Cuomo, in rare direct encounter with media, denies allegations
Gov. Andrew Cuomo on Monday denied all allegations of sexual harassment made by multiple women, and predicted that a probe of his actions by the state’s attorney general will find that he did nothing wrong.
In his first in-person session with journalists since December, the governor also defended the way his administration reported the number of nursing home deaths during the COVID-19 pandemic, something that federal prosecutors are looking into.
The governor appeared in Syracuse to announce that the state fair would be held, in a limited capacity, later in the summer.
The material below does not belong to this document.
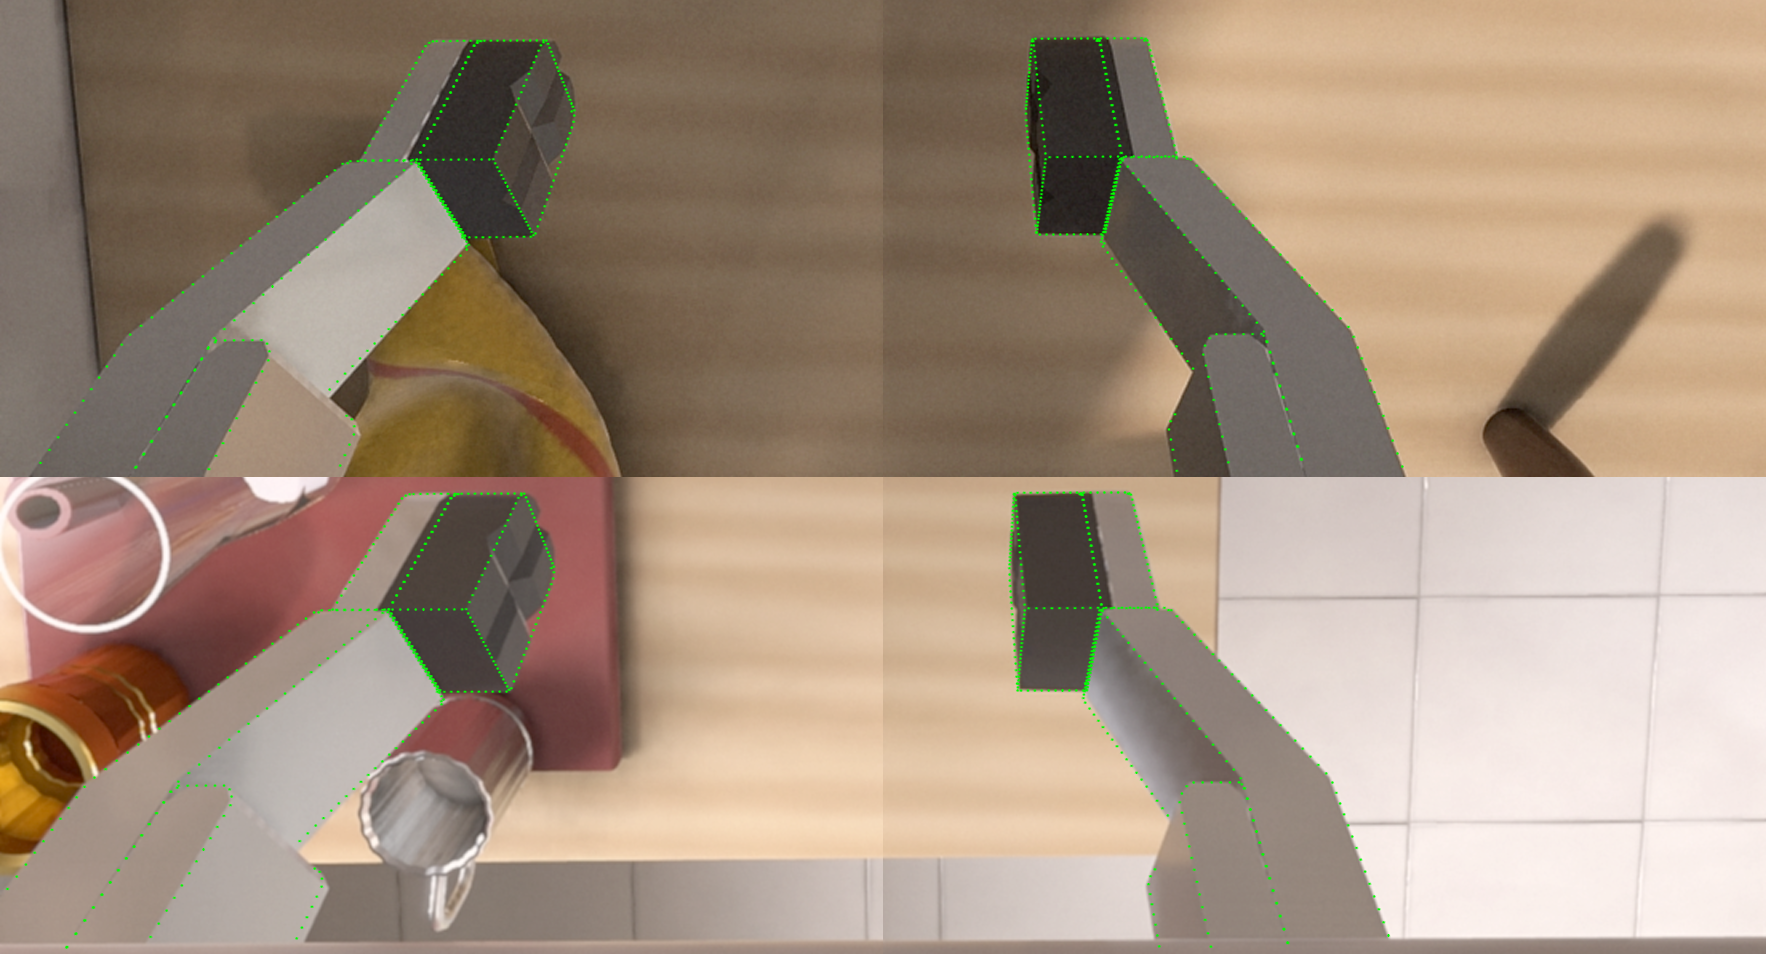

But questions by reporters focused on several scandals that have engulfed Cuomo and his staff. The governor was asked directly whether he sexually harassed anyone.
“To put it very simply, no,” Cuomo said.
Most of the state’s top Democratic and Republican leaders have called on Cuomo to resign over the allegations. Attorney General Tish James is investigating.
Cuomo was asked if he would consider stepping down, or accept disciplinary measures if James finds that any of the accusations are true. Again, he said no, and predicted that the report will exonerate him.
“The report can’t say anything different because I didn’t do anything wrong,” said Cuomo.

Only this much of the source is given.